= Timothy R. Parsons =

Canadian oceanographer (1932–2022)

Timothy Richard Parsons, (1 November 1932 – 11 April 2022) was a Canadian oceanographer and the first Canadian to receive a Japan Prize.

==Background and career==
Tim Parsons was born in Colombo, Ceylon, and received a Bachelor of Science degree in 1953, a Master of Science degree in 1955, and a Ph.D. in 1958 all, from McGill University. He began his research career at the federal government's Pacific Biological Station in Nanaimo, British Columbia, before becoming a Professor of Oceanography at the University of British Columbia from 1972 until his retirement in 1992, and subsequently an Honorary Research Scientist at the Institute of Ocean Sciences in Sidney, British Columbia, Canada.

==Contributions==
Parsons was a biological oceanographer with a strong scientific interest in the application of oceanography for the solution of problems in fisheries and ocean pollution.

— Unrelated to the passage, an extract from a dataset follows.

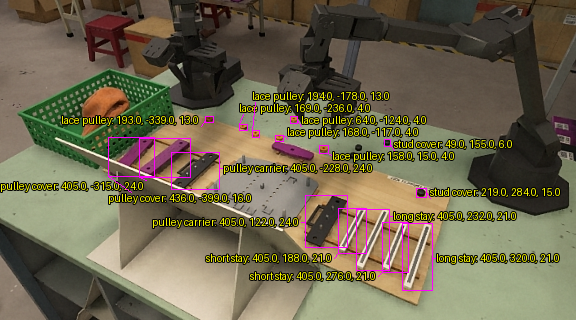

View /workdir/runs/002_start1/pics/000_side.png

His lifetime work has been to establish a new ecosystem approach for the management of fisheries using oceanographic information. He has followed a research program of developing methods, conducting large scale experiments using mesocosms and making observations in the Gulf of Alaska and the Beaufort Sea. Some of his seminal contributions included his deep involvement in the Controlled Ecosystem Pollution Experiment (CEPEX), his authorship of a widely used textbook and a manual of seawater analysis.

==Honours==
He became a Fellow of the Royal Society of Canada in 1979, was the first and remains the only Canadian to be awarded the Japan Prize in 2001, and was invested as an Officer of the Order of Canada, in 2005. In 2007, he received an honorary Doctoral degree in Science from the University of Victoria.

==Death==
Parsons died on 11 April 2022 in Victoria, British Columbia, Canada.